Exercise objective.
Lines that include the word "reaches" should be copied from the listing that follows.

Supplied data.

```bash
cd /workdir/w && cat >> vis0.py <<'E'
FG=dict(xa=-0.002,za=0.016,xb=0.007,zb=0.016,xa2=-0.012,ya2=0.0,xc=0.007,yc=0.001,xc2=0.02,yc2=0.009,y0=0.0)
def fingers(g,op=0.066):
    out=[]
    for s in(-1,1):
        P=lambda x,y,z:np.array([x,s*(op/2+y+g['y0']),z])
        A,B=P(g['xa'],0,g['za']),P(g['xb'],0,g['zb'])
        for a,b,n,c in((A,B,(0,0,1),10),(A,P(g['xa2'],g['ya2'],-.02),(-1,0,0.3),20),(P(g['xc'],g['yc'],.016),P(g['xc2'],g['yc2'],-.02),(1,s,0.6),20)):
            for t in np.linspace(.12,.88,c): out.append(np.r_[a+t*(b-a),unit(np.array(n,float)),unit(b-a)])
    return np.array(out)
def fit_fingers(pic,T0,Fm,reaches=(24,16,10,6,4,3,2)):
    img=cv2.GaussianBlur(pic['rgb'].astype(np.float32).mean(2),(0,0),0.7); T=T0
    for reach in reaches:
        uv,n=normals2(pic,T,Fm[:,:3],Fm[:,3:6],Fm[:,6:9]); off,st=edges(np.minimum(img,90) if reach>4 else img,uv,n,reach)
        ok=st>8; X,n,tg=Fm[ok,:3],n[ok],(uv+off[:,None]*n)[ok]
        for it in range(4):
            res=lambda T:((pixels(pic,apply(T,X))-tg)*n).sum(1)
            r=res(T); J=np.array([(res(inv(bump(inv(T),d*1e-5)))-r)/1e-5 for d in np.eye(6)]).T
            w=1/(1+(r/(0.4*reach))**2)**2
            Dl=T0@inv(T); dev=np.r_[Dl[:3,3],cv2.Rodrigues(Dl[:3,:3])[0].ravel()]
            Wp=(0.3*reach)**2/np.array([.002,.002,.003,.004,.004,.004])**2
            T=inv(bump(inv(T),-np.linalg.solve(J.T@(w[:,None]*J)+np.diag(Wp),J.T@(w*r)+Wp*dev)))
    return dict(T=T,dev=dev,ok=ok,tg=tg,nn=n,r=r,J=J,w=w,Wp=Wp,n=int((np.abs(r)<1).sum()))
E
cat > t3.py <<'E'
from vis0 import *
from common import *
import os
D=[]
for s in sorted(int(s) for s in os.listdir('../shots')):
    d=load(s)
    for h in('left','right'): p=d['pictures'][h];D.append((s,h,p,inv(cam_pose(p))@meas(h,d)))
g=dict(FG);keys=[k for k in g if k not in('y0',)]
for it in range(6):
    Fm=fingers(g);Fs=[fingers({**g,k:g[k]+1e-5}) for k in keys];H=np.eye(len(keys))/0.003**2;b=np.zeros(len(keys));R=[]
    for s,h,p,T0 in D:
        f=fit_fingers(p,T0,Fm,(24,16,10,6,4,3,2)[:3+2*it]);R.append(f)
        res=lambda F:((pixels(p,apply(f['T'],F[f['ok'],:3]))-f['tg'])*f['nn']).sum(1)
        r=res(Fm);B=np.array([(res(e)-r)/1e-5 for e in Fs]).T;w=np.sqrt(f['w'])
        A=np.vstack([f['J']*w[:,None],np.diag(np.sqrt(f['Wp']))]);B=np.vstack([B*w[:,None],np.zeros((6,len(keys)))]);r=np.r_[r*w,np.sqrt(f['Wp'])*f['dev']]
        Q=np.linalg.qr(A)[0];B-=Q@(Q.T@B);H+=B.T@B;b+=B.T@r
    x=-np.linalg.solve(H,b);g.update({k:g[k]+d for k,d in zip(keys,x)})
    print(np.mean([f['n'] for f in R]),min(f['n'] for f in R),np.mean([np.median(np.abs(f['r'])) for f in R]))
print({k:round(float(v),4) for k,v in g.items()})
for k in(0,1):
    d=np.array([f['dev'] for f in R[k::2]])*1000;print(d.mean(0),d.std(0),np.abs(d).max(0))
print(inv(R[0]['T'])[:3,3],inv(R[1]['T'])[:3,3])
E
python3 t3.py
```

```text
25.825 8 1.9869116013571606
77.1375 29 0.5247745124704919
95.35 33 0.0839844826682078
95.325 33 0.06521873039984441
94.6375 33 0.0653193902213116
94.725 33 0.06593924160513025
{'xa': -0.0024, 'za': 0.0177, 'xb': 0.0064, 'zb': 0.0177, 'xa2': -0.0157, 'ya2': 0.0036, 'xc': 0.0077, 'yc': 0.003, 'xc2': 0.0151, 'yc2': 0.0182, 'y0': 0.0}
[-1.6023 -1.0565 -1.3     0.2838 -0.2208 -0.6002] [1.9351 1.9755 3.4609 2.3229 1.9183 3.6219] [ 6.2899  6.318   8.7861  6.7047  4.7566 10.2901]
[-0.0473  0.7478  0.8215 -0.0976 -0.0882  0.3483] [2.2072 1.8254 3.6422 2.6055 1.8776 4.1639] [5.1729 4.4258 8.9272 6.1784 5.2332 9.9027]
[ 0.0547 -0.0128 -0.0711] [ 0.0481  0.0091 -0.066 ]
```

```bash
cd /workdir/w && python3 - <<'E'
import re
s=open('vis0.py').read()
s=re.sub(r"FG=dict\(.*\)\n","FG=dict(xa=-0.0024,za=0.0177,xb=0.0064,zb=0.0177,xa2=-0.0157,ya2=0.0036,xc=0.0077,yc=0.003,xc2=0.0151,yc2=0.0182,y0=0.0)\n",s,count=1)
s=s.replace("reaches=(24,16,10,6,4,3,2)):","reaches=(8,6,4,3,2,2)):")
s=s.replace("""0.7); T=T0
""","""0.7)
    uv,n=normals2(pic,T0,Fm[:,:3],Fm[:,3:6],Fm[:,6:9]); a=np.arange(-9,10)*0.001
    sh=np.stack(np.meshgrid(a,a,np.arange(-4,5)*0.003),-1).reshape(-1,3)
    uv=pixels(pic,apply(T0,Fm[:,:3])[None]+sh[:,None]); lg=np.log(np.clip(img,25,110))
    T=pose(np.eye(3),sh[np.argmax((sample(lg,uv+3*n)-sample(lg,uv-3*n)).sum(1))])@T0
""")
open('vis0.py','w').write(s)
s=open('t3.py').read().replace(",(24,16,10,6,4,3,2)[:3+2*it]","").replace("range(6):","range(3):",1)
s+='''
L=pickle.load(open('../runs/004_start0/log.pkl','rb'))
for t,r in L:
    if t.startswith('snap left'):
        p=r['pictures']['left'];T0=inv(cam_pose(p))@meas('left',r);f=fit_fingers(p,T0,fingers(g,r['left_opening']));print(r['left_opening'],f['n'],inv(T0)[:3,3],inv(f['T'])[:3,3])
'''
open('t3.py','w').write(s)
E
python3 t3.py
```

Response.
def fit_fingers(pic,T0,Fm,reaches=(24,16,10,6,4,3,2)):
    for reach in reaches:
s=s.replace("reaches=(24,16,10,6,4,3,2)):","reaches=(8,6,4,3,2,2)):")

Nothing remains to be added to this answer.